Таким образом, истина, постигаемая, по убеждению восточных перипатетиков, только посредством доказа-

199

тельств, опирающихся на достоверные посылки, является исключительным достоянием философии, научного знания, в то время как религия, убеждающая людей поступать так-то и так-то и не делать того-то и того-то с помощью наглядных образов, к постижению истины не имеет ника­кого отношения. И истина может быть только одной — философской, научной.

Философия и религия в «идеальном государстве»

Первый систематизатор и основоположник восточно-перипатетической философии, аль-Фараби, рассматривал религию как «подражание» философии. Это озна­чало, с одной стороны, символико-аллегорическое толко­вание священных текстов, а с другой — переведение определенной философской системы с концептуального языка на язык наглядных образов. В идеальном случае, с точки зрения аль-Фараби, общество должно следовать «добродетельной» религии, воспроизводящей в образной форме идеи «истинной» философии.

Именно так обстоит дело в созданной аль-Фараби мо­дели «идеального государства» («добродетельного горо­да»). Это государство возглавляется философом, который выступает одновременно и в качестве имама — духовного лидера его граждан, способного благодаря высокоразви­тому воображению передавать последним в символико-аллегорической форме основные положения «истинной» философии. В трактате «О взглядах жителей доброде­тельного города» аль-Фараби излагает принципы «добро­детельной», т. е. идеальной, религии, «подражающей» правильному мировоззрению и использующей для этого неоплатонистскую концепцию эманации, причем тезисы к разделам трактата он формулирует так: «О том, как следует описывать предметы, относительно которых над­лежит говорить, что это ангелы», «О той вещи, относи­тельно которой надлежит иметь убеждение, что это бог» и т. .д. Декретируемые таким путем догмы «идеальной» религии призваны защищать мутакаллимы, чья наука должна стать служанкой «истинной» философии, а именно той ее части, которая, предваряя «практические науки» (политику, домострой и этику), трактует вышеозначенные теологические предметы. Что же касается практических наук, то их принципы, разрабатываемые в философии, претворяются в жизнь факихами — правоведами.

Теория «добродетельного города», возникшая на волне исмаилитского движения, была принята позднее Ибн Си-ной, однако наряду с неоплатонистской теорией эманации в качестве религии, близкой к мировоззренческим и эти-

200

ческим идеям перипатетиков, этот философ рассматривал пантеистическую теорию и практику суфиев-гностиков.

При всех своих различиях перипатетики мусульман­ского средневековья были единодушны в том, что истина едина, что она постижима лишь «избранными», составля­ющими незначительную часть общества, и что религия, оперирующая вымышленными, а потому ложными мифо-поэтическими образами, нужна лишь в той мере, в какой следование ее заветам является непременным условием функционирования социального организма, состоящего из индивидов, лишенных тех природных задатков, благодаря которым при должной подготовке они могли бы приоб­щиться к научному, философскому мировоззрению. Сле­дует подчеркнуть, что восточные перипатетики, разделяя людей на интеллектуальную элиту и «широкую публику», не отождествляли ту и другую с какими-либо социальны­ми группами, а исходили из психологических различий между индивидами.

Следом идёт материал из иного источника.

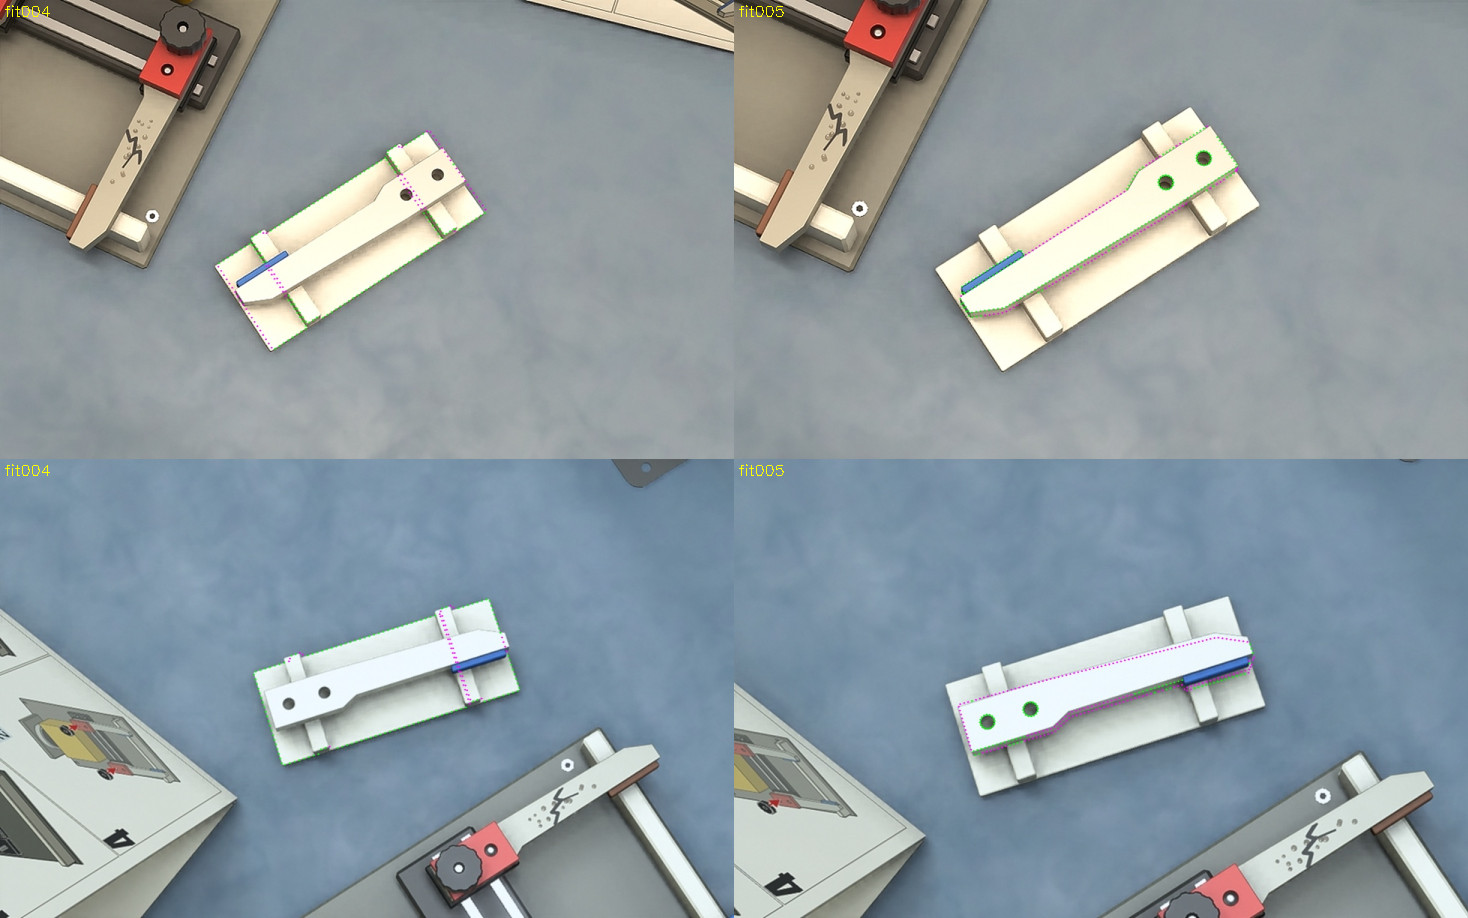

Главное же, перипатетиков объединяло стремление утвердить автономию человеческого разума, а стало быть, и освободить мир, природный и человеческий, от произво­ла сверхъестественных сил, не выступая открыто против буквы религиозного закона, но подвергая его символико-аллегорическому толкованию. Подобно мутакаллимам, они были уверены в том, что «всякий раз, когда выводы доказательства приходят в противоречие с буквальным смыслом вероучения, этот буквальный смысл допускает аллегорическое толкование...»83.

Бог и мир

Для восточных перипатетиков было аксиоматической истиной то, что из ничего ничто не рождается. Но поскольку в Коране гово­рится о сотворении мира богом, им приходилось доказы­вать извечность мира, не отвергая при этом терминов «творение» и «тварность», но «уточняя» их в соответствии с поставленной целью. «Тварность», как и «вечность», по их утверждению, приписывается чему-либо или в отноше­нии сущности, или в отношении времени. Сущностно веч­ное — это то, для сущности чего нет никакого принципа, от которого зависело бы его существование, а вечное в отношении времени — то, время существования чего не имеет никакого начала. Точно так же обстоит дело с «тварным»: «В одном значении — это то, для сущности чего имеется какой-то принцип, от которого зависит его существование, а в другом — то, время [существования] чего имеет начало...»84 В первом значении тварность мира признавалась и интерпретировалась в пантеистическом

201

учении о бытии, а во втором значении (сотворенности) отвергалась. Доводы перипатетиков, прежде всего Ибн Сины, в пользу извечности мира, носящие следы влияния соответствующих доказательств неоплатоника Прокла (каковые были известны на Востоке по их изложению в трактате Иоанна Филопона «О вечности мира»), сво­дятся примерно к следующим аргументам.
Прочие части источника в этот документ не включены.